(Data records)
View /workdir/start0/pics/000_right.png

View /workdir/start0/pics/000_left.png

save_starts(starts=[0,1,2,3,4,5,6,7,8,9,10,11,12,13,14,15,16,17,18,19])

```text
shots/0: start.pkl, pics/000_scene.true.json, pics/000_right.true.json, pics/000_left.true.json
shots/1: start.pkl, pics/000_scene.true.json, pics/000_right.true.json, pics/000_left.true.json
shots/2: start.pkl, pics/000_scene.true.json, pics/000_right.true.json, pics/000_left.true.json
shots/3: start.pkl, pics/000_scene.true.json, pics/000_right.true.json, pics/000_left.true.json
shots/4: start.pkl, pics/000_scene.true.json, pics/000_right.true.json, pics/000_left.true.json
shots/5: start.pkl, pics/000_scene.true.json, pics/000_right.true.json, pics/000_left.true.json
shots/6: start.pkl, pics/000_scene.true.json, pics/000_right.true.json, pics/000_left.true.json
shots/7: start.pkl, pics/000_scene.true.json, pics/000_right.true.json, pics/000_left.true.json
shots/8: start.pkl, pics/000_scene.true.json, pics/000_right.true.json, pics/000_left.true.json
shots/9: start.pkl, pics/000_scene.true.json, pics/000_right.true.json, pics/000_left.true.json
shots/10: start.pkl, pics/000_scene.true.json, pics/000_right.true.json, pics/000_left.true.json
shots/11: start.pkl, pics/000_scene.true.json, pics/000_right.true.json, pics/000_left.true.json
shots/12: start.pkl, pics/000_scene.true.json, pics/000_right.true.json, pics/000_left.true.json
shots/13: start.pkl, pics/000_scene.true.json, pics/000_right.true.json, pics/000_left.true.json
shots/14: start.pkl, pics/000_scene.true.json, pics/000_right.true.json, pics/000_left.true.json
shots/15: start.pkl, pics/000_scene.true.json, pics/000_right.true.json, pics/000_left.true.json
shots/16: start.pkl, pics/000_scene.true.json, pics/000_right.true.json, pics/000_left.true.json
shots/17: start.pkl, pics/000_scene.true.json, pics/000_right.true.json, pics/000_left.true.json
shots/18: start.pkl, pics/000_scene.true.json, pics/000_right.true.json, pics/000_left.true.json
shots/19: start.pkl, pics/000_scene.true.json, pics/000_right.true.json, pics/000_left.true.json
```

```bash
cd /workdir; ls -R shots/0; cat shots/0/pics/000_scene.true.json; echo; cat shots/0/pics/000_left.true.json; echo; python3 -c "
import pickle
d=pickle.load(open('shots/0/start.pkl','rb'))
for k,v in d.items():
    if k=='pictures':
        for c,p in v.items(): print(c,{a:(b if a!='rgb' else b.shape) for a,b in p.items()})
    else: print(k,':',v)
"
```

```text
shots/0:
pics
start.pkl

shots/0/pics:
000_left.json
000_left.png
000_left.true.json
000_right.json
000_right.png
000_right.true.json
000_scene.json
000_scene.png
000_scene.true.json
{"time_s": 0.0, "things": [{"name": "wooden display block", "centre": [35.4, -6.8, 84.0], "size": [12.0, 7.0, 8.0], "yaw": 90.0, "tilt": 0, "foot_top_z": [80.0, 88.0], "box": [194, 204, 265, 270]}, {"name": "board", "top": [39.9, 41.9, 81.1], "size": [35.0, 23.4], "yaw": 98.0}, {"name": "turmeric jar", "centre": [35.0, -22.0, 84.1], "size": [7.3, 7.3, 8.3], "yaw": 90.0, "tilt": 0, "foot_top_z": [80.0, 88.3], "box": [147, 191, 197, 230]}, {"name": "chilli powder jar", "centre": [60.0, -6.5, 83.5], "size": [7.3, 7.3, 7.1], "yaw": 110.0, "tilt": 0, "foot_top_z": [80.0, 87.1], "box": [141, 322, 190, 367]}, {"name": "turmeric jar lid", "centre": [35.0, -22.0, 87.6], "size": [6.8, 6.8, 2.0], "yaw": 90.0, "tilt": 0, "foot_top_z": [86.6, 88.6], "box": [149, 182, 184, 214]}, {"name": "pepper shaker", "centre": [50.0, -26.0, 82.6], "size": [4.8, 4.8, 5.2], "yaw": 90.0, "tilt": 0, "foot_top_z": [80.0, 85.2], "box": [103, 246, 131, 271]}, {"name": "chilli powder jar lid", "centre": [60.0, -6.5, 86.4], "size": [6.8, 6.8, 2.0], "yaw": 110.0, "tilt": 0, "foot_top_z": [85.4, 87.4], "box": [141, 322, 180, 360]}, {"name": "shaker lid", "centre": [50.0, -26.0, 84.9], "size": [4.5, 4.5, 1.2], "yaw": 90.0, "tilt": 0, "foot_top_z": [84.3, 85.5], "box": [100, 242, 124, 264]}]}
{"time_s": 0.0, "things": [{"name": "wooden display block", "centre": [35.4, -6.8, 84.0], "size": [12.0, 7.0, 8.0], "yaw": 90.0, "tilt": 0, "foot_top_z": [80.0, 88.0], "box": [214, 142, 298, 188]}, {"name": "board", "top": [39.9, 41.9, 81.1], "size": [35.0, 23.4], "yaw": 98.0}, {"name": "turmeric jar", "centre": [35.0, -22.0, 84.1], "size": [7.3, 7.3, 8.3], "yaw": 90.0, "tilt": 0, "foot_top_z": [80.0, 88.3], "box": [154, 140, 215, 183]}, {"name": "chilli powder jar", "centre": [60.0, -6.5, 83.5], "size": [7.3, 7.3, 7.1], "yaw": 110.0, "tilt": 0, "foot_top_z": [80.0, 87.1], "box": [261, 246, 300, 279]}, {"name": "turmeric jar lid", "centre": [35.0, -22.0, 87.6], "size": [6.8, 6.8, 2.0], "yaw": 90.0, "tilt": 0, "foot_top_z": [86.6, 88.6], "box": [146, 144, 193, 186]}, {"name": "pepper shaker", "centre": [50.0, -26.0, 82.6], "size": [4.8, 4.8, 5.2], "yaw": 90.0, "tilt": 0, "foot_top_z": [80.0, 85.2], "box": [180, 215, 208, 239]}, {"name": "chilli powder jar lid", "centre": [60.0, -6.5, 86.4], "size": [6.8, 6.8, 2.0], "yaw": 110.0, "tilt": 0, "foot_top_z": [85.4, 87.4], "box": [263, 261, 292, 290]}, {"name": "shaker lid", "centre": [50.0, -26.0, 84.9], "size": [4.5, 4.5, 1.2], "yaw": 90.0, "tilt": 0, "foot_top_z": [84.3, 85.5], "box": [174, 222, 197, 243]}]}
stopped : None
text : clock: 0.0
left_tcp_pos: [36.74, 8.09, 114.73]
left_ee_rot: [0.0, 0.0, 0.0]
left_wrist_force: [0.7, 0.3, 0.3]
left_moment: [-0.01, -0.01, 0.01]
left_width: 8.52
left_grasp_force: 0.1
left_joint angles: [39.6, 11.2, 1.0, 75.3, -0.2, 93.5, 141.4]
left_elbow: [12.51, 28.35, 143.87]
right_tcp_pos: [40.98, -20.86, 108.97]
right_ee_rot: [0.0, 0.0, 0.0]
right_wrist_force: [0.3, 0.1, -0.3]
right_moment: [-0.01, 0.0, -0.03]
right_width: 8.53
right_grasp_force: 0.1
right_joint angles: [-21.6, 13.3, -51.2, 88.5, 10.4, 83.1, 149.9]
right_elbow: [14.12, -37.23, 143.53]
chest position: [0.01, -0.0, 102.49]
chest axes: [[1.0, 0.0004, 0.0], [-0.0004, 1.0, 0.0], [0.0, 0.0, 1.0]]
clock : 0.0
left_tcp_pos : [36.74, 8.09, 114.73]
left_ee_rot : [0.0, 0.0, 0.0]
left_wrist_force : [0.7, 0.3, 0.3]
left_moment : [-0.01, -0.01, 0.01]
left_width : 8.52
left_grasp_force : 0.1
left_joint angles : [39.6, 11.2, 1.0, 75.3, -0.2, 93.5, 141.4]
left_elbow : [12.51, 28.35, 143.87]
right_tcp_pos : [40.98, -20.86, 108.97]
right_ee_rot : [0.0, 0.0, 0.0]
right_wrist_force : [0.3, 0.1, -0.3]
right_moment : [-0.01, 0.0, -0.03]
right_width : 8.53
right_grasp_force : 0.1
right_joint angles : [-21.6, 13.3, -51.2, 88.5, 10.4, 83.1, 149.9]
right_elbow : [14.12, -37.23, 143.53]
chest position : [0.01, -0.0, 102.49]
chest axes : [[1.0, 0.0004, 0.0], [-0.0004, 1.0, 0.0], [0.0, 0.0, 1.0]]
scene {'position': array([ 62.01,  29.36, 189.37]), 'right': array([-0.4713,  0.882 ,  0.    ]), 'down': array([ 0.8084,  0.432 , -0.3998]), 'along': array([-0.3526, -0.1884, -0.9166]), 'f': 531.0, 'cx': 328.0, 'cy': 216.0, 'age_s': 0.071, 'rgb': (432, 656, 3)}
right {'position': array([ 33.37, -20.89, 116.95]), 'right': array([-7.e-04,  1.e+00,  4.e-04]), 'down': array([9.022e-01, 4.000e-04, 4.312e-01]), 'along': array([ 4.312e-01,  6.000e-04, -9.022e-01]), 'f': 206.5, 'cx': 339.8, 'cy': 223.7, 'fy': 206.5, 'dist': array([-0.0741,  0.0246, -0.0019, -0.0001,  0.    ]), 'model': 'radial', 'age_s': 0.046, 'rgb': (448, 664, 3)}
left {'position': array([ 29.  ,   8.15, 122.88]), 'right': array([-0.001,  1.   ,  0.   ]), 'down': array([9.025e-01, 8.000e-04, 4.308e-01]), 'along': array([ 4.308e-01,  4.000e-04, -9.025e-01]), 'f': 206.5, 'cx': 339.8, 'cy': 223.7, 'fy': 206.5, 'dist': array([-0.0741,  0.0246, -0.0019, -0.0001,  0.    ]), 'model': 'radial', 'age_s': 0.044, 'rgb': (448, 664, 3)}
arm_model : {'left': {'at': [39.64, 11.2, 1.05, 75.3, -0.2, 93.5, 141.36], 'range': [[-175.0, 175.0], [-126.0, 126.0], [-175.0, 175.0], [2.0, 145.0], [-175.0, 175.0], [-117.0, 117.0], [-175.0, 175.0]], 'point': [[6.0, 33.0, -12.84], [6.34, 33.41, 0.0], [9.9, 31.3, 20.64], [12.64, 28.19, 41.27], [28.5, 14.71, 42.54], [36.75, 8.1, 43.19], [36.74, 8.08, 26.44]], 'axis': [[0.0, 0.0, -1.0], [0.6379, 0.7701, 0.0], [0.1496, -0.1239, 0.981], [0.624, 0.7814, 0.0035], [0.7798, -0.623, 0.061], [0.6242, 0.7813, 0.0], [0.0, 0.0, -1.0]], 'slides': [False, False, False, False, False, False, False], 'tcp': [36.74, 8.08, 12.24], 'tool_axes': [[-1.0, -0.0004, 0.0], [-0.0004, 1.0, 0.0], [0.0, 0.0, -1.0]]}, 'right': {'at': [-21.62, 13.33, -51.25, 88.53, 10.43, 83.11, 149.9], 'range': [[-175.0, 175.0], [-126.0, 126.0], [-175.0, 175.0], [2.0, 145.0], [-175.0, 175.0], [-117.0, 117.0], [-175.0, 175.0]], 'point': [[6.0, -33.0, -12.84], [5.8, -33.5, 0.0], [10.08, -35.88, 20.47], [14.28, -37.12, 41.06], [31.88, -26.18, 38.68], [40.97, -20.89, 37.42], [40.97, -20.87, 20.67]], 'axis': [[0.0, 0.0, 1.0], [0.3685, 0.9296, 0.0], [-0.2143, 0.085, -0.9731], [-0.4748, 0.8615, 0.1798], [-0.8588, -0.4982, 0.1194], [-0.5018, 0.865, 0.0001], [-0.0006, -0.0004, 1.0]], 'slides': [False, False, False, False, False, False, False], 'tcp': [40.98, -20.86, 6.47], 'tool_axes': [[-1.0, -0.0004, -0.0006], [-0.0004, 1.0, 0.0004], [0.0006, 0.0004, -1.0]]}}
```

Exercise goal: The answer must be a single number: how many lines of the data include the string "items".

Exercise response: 2